Witgat(je)

Een van de vroege doortrekkers die na het broedseizoen ons land aandoen is het witgatje, tegenwoordig de witgat genoemd. De commissie van Ornithologen Met Verstand Van Vogelnamen houdt niet van verkleinwoorden. Ik ook niet, behalve bij sommige planten- en vogelnamen. Rozenkransje, madeliefje, vergeet-me-nietje. Roodborstje, winterkoninkje, goudhaantje. En witgatje dus. Klinkt toch vriendelijker dan witgat. Witgat klinkt als bleekscheet.
Witgatjes zijn steltlopers die langs oevers scharrelen en waden. Ze lijken op bosruiters en oeverlopers. Net als witgatjes passeren die laatste twee ons land in de lente en nazomer. Van witgatjes blijven er trouwens altijd wel een stuk of wat de hele winter plakken.
Van boven zijn witgatjes donkergrijs, van onder wit. Hun buik althans, hun borst en hals zijn grijs. Ze hebben geelgroene poten. Als ze wegvliegen valt hun spierwitte achterwerk tussen de donkere vleugels op.
Een bosruiter heeft ook een witte kont, maar minder opvallend. Hij waadt op gele poten, heeft geen scherpe lijn tussen grijze borst en witte buik, maar een geleidelijke kleurovergang. Bosruiters hebben veel meer witte en bruine spikkels op hun rug.
Oeverlopers tenslotte hebben een met witgatjes vergelijkbaar verenkleed, maar dragen witte schouderbandjes. In de vlucht blijken hun kont niet wit te zijn. Als ze langs de oever lopen, doen ze dat graag in een voorovergebogen houding, klaar om te pikken. Ze laten hun staartje opvallend vaak wippen, waarin ze weer wat op een kwikstaart lijken.
Witgatjes broeden in Scandinavië, Finland, Rusland en Wit-Rusland, de Baltische landen, Oekraïne, Polen en Duitsland. En anders dan je van zo’n steltloper zou verwachten, broeden ze het liefst in bomen. Daar gebruiken ze soms oude nesten van bosvogel voor, of heksenbezems. De bossen waar ze broeden zijn zompig.

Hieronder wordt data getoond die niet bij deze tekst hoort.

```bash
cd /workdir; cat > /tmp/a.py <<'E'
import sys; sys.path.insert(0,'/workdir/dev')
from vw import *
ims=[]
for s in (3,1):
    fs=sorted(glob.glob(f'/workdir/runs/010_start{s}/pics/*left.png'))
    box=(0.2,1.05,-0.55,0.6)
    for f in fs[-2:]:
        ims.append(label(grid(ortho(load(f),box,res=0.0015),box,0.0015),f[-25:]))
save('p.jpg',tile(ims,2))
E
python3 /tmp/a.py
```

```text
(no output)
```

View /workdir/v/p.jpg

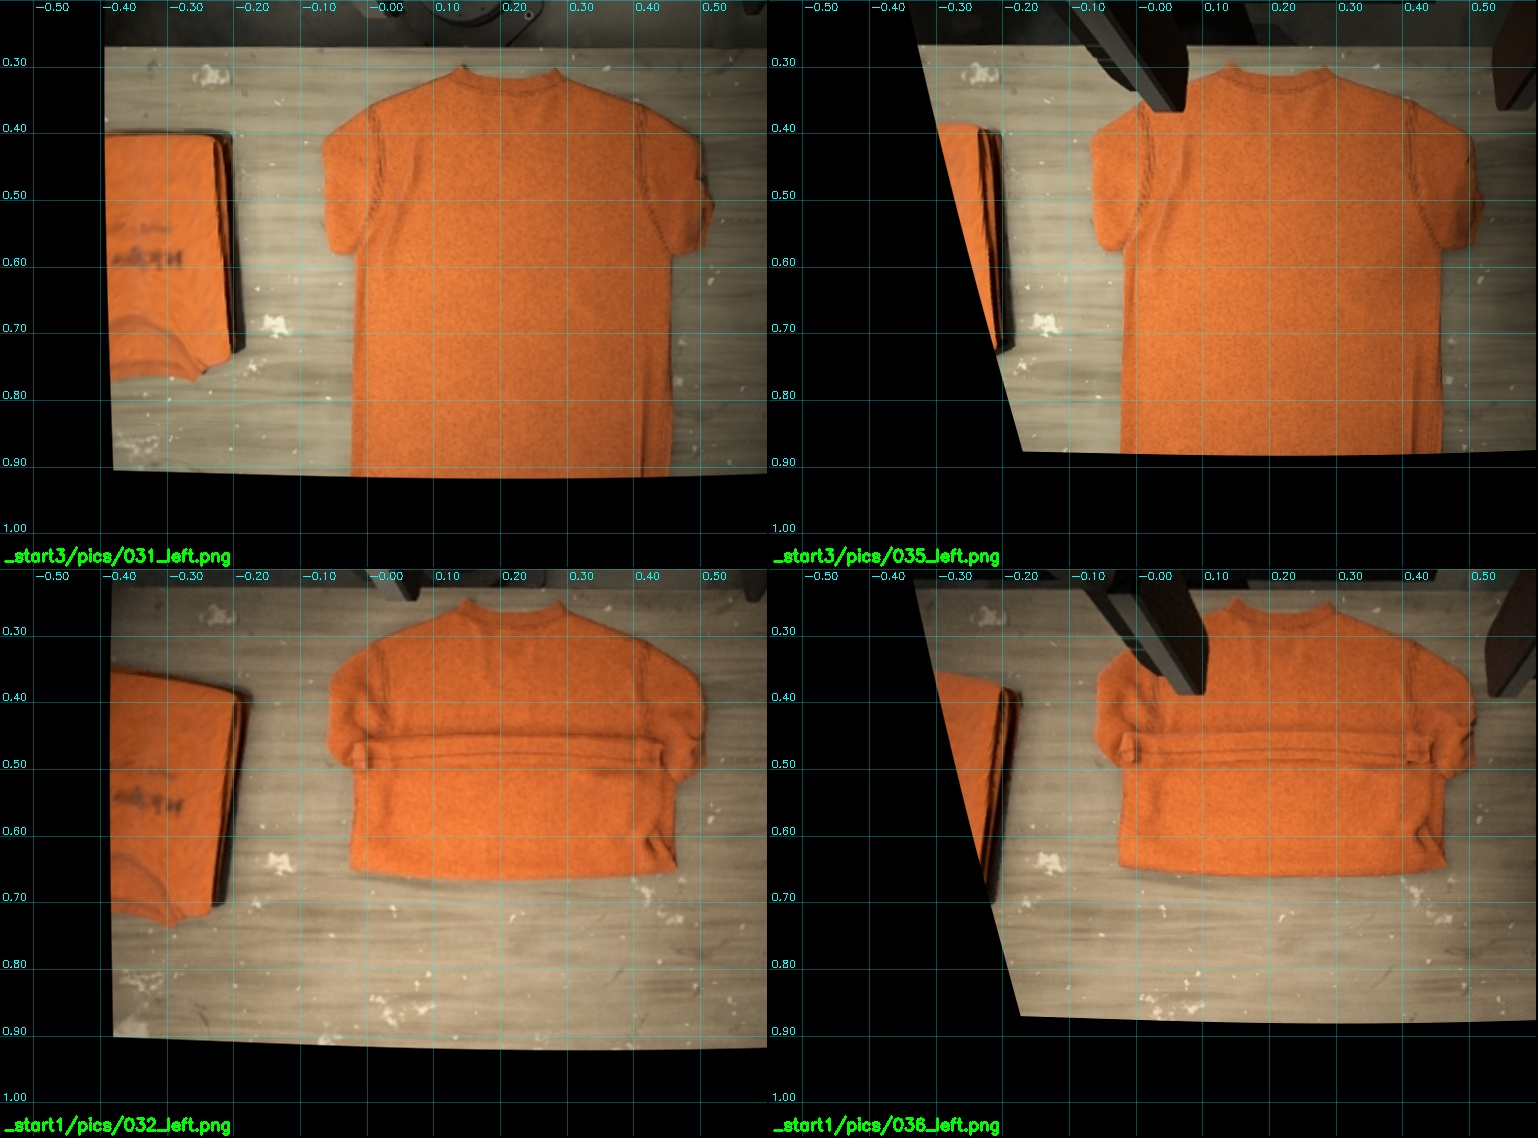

Nu, op trek, zijn ze te zien in moerassen en langs plassen. Bosruiters en oeverlopers wagen zich ook wel bij brakke of zoute slenken op kwelders. Als ze verder naar het zuiden trekken, vliegen ze vaak ’s nachts. Dan kun je soms zelfs boven steden hun drietonige, schelle roep horen.